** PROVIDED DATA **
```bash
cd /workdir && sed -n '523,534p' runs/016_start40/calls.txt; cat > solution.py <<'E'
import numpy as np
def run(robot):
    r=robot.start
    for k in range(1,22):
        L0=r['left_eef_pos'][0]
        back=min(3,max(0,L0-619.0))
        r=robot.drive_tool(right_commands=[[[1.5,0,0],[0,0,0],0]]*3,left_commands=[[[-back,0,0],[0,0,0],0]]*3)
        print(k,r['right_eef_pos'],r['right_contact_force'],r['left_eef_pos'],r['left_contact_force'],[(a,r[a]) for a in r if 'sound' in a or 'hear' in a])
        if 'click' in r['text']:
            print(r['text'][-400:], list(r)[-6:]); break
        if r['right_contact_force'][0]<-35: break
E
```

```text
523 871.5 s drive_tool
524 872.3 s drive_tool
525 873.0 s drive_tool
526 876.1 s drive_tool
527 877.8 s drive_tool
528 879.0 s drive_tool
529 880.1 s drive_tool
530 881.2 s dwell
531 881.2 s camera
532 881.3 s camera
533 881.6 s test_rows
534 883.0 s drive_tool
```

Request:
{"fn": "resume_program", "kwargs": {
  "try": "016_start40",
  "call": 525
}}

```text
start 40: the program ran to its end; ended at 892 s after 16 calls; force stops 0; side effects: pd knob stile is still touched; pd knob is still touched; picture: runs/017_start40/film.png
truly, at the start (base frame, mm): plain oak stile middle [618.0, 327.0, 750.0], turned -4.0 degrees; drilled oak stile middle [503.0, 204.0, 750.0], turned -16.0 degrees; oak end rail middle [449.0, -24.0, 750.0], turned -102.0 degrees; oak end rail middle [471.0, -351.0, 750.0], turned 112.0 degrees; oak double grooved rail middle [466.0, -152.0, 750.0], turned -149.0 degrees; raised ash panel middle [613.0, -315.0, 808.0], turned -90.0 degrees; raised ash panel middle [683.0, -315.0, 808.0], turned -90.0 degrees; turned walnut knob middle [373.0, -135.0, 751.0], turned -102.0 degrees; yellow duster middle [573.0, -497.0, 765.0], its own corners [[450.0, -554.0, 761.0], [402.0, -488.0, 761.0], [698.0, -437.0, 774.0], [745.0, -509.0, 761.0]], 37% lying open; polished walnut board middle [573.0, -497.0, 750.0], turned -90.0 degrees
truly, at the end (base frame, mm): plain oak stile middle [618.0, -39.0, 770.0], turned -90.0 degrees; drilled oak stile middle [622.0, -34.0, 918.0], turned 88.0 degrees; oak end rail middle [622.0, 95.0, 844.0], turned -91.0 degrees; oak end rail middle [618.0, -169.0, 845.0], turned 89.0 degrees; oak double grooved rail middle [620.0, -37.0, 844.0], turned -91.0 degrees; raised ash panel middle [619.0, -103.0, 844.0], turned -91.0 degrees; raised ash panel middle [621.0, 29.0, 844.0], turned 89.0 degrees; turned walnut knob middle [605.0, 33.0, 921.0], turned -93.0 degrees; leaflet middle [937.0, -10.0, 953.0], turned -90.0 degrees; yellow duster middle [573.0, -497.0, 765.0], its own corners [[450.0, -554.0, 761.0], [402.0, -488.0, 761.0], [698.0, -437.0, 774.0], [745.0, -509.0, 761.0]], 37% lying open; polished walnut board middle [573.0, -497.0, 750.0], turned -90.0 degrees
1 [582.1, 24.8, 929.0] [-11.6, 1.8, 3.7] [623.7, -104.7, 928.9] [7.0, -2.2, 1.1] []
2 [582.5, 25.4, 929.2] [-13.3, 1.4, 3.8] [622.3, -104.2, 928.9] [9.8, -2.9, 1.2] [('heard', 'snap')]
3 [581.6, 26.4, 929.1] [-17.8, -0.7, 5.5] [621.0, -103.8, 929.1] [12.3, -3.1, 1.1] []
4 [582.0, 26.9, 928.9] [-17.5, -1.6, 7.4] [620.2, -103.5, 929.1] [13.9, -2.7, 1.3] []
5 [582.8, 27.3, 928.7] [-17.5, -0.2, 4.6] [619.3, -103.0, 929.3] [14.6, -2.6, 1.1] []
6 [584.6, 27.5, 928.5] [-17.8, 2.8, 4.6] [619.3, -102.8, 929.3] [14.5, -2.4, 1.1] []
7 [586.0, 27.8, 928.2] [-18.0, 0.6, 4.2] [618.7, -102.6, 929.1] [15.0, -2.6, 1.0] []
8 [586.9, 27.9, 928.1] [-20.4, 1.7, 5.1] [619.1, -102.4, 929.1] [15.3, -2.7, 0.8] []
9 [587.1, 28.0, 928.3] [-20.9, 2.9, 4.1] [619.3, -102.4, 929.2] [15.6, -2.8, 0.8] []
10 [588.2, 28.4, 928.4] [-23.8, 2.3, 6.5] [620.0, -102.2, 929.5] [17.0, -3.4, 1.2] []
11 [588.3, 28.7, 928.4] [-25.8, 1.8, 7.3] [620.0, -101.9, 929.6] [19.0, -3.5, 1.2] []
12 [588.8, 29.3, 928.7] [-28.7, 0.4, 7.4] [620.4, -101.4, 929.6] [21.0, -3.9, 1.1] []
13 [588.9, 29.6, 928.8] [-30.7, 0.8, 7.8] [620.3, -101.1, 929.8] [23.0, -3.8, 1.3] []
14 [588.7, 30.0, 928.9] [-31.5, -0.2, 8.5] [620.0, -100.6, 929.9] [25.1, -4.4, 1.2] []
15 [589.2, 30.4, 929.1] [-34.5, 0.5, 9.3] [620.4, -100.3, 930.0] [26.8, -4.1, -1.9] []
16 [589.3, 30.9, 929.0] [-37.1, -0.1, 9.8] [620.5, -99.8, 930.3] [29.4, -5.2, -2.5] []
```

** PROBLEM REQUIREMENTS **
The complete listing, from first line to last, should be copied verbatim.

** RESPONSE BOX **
```bash
cd /workdir && sed -n '523,534p' runs/016_start40/calls.txt; cat > solution.py <<'E'
import numpy as np
def run(robot):
    r=robot.start
    for k in range(1,22):
        L0=r['left_eef_pos'][0]
        back=min(3,max(0,L0-619.0))
        r=robot.drive_tool(right_commands=[[[1.5,0,0],[0,0,0],0]]*3,left_commands=[[[-back,0,0],[0,0,0],0]]*3)
        print(k,r['right_eef_pos'],r['right_contact_force'],r['left_eef_pos'],r['left_contact_force'],[(a,r[a]) for a in r if 'sound' in a or 'hear' in a])
        if 'click' in r['text']:
            print(r['text'][-400:], list(r)[-6:]); break
        if r['right_contact_force'][0]<-35: break
E
```

```text
523 871.5 s drive_tool
524 872.3 s drive_tool
525 873.0 s drive_tool
526 876.1 s drive_tool
527 877.8 s drive_tool
528 879.0 s drive_tool
529 880.1 s drive_tool
530 881.2 s dwell
531 881.2 s camera
532 881.3 s camera
533 881.6 s test_rows
534 883.0 s drive_tool
```

Request:
{"fn": "resume_program", "kwargs": {
  "try": "016_start40",
  "call": 525
}}

```text
start 40: the program ran to its end; ended at 892 s after 16 calls; force stops 0; side effects: pd knob stile is still touched; pd knob is still touched; picture: runs/017_start40/film.png
truly, at the start (base frame, mm): plain oak stile middle [618.0, 327.0, 750.0], turned -4.0 degrees; drilled oak stile middle [503.0, 204.0, 750.0], turned -16.0 degrees; oak end rail middle [449.0, -24.0, 750.0], turned -102.0 degrees; oak end rail middle [471.0, -351.0, 750.0], turned 112.0 degrees; oak double grooved rail middle [466.0, -152.0, 750.0], turned -149.0 degrees; raised ash panel middle [613.0, -315.0, 808.0], turned -90.0 degrees; raised ash panel middle [683.0, -315.0, 808.0], turned -90.0 degrees; turned walnut knob middle [373.0, -135.0, 751.0], turned -102.0 degrees; yellow duster middle [573.0, -497.0, 765.0], its own corners [[450.0, -554.0, 761.0], [402.0, -488.0, 761.0], [698.0, -437.0, 774.0], [745.0, -509.0, 761.0]], 37% lying open; polished walnut board middle [573.0, -497.0, 750.0], turned -90.0 degrees
truly, at the end (base frame, mm): plain oak stile middle [618.0, -39.0, 770.0], turned -90.0 degrees; drilled oak stile middle [622.0, -34.0, 918.0], turned 88.0 degrees; oak end rail middle [622.0, 95.0, 844.0], turned -91.0 degrees; oak end rail middle [618.0, -169.0, 845.0], turned 89.0 degrees; oak double grooved rail middle [620.0, -37.0, 844.0], turned -91.0 degrees; raised ash panel middle [619.0, -103.0, 844.0], turned -91.0 degrees; raised ash panel middle [621.0, 29.0, 844.0], turned 89.0 degrees; turned walnut knob middle [605.0, 33.0, 921.0], turned -93.0 degrees; leaflet middle [937.0, -10.0, 953.0], turned -90.0 degrees; yellow duster middle [573.0, -497.0, 765.0], its own corners [[450.0, -554.0, 761.0], [402.0, -488.0, 761.0], [698.0, -437.0, 774.0], [745.0, -509.0, 761.0]], 37% lying open; polished walnut board middle [573.0, -497.0, 750.0], turned -90.0 degrees
1 [582.1, 24.8, 929.0] [-11.6, 1.8, 3.7] [623.7, -104.7, 928.9] [7.0, -2.2, 1.1] []
2 [582.5, 25.4, 929.2] [-13.3, 1.4, 3.8] [622.3, -104.2, 928.9] [9.8, -2.9, 1.2] [('heard', 'snap')]
3 [581.6, 26.4, 929.1] [-17.8, -0.7, 5.5] [621.0, -103.8, 929.1] [12.3, -3.1, 1.1] []
4 [582.0, 26.9, 928.9] [-17.5, -1.6, 7.4] [620.2, -103.5, 929.1] [13.9, -2.7, 1.3] []
5 [582.8, 27.3, 928.7] [-17.5, -0.2, 4.6] [619.3, -103.0, 929.3] [14.6, -2.6, 1.1] []
6 [584.6, 27.5, 928.5] [-17.8, 2.8, 4.6] [619.3, -102.8, 929.3] [14.5, -2.4, 1.1] []
7 [586.0, 27.8, 928.2] [-18.0, 0.6, 4.2] [618.7, -102.6, 929.1] [15.0, -2.6, 1.0] []
8 [586.9, 27.9, 928.1] [-20.4, 1.7, 5.1] [619.1, -102.4, 929.1] [15.3, -2.7, 0.8] []
9 [587.1, 28.0, 928.3] [-20.9, 2.9, 4.1] [619.3, -102.4, 929.2] [15.6, -2.8, 0.8] []
10 [588.2, 28.4, 928.4] [-23.8, 2.3, 6.5] [620.0, -102.2, 929.5] [17.0, -3.4, 1.2] []
11 [588.3, 28.7, 928.4] [-25.8, 1.8, 7.3] [620.0, -101.9, 929.6] [19.0, -3.5, 1.2] []
12 [588.8, 29.3, 928.7] [-28.7, 0.4, 7.4] [620.4, -101.4, 929.6] [21.0, -3.9, 1.1] []
13 [588.9, 29.6, 928.8] [-30.7, 0.8, 7.8] [620.3, -101.1, 929.8] [23.0, -3.8, 1.3] []
14 [588.7, 30.0, 928.9] [-31.5, -0.2, 8.5] [620.0, -100.6, 929.9] [25.1, -4.4, 1.2] []
15 [589.2, 30.4, 929.1] [-34.5, 0.5, 9.3] [620.4, -100.3, 930.0] [26.8, -4.1, -1.9] []
16 [589.3, 30.9, 929.0] [-37.1, -0.1, 9.8] [620.5, -99.8, 930.3] [29.4, -5.2, -2.5] []
```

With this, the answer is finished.